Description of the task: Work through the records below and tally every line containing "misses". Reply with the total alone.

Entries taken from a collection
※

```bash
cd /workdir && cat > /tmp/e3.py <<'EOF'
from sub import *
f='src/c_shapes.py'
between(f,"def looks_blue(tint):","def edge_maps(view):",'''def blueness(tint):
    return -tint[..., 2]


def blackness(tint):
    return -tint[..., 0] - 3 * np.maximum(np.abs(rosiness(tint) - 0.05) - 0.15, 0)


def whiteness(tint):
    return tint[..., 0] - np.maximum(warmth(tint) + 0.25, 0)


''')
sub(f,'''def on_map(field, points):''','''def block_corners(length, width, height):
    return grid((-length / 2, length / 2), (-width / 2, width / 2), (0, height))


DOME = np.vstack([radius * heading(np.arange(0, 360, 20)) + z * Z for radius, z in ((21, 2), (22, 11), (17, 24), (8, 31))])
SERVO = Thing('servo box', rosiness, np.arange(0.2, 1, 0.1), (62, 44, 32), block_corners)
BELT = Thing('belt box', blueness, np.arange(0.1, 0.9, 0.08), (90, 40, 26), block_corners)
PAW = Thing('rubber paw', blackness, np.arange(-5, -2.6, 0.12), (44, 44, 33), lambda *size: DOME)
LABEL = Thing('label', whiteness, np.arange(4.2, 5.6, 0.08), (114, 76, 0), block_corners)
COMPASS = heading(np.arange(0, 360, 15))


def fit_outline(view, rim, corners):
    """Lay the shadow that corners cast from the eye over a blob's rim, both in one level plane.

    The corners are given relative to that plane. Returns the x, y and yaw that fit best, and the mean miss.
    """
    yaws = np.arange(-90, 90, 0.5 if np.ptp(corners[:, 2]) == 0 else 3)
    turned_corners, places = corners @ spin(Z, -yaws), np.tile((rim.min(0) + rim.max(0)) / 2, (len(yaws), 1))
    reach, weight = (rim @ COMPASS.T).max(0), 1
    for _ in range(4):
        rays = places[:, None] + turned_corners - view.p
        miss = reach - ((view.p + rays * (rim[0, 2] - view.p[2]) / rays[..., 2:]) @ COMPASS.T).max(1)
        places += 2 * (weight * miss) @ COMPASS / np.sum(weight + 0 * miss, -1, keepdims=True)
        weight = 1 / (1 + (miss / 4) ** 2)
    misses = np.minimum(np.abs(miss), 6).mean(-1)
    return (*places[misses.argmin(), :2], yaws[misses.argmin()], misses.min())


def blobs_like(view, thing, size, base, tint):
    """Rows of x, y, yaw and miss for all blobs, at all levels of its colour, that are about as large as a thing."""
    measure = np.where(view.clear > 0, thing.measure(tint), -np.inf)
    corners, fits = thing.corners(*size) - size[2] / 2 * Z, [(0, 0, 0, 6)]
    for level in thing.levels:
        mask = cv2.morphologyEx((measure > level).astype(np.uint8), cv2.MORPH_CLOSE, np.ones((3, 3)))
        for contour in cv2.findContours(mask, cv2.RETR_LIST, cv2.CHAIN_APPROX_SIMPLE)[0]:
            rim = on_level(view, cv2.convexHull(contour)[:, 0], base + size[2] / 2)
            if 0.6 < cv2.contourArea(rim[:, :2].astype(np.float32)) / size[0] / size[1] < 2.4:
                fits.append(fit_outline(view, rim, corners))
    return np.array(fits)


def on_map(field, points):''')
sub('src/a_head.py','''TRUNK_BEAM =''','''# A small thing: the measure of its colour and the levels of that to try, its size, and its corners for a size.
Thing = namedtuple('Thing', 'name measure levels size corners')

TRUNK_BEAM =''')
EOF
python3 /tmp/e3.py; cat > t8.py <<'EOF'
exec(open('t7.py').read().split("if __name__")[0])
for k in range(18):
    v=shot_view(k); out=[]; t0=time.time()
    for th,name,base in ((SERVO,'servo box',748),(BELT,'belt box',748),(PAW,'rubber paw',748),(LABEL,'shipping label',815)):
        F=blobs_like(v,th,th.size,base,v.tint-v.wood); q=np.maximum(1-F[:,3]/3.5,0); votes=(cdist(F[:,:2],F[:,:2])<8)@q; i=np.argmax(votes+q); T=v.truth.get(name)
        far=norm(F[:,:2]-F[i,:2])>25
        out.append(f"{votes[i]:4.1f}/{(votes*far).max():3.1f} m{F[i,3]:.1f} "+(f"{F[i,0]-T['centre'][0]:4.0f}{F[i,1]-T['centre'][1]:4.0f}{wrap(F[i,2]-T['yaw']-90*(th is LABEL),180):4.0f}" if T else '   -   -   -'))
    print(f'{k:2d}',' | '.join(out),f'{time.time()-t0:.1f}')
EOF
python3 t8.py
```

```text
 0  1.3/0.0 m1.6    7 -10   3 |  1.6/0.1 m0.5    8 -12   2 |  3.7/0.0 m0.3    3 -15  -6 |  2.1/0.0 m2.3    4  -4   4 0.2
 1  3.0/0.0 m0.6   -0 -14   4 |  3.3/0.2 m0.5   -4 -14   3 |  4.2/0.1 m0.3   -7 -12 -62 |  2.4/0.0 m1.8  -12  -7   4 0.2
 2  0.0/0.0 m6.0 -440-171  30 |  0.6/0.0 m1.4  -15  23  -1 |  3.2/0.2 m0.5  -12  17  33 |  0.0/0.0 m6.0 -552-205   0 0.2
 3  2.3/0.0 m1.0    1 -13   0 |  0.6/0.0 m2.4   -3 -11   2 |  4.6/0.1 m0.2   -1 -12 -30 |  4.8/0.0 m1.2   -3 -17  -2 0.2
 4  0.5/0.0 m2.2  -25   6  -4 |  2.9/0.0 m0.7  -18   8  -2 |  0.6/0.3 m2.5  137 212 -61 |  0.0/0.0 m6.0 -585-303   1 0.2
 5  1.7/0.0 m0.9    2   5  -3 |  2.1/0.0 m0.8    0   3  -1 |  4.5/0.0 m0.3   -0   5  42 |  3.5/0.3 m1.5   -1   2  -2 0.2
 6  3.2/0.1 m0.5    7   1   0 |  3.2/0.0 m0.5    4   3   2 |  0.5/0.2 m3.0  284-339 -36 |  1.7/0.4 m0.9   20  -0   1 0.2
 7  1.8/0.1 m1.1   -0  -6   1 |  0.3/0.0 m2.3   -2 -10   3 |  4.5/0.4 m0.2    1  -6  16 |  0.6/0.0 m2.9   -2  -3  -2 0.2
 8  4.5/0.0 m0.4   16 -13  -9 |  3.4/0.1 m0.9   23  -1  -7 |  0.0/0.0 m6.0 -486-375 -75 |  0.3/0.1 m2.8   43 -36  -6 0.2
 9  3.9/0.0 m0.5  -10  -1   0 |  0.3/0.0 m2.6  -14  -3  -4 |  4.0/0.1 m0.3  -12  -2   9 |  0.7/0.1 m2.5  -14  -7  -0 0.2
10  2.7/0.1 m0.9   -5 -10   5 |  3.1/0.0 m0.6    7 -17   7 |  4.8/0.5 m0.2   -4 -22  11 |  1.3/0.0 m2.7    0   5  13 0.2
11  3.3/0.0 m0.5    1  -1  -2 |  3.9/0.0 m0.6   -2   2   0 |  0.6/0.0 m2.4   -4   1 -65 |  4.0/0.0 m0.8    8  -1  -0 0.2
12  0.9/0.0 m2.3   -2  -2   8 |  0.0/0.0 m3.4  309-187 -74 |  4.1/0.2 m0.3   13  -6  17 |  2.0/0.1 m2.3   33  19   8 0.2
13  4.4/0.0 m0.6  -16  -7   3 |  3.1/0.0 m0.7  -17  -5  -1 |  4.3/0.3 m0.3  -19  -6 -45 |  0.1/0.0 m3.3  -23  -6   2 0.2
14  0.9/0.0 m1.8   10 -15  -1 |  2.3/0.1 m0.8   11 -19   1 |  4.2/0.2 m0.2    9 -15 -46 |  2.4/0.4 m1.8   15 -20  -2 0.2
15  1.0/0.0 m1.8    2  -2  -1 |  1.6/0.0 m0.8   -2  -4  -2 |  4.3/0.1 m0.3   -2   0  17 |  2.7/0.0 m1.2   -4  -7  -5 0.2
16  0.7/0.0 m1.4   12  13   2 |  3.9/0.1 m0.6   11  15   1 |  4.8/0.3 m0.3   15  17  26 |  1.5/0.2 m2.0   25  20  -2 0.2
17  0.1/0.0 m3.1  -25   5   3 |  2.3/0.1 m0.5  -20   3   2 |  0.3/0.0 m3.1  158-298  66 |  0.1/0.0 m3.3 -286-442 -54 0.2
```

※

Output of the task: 2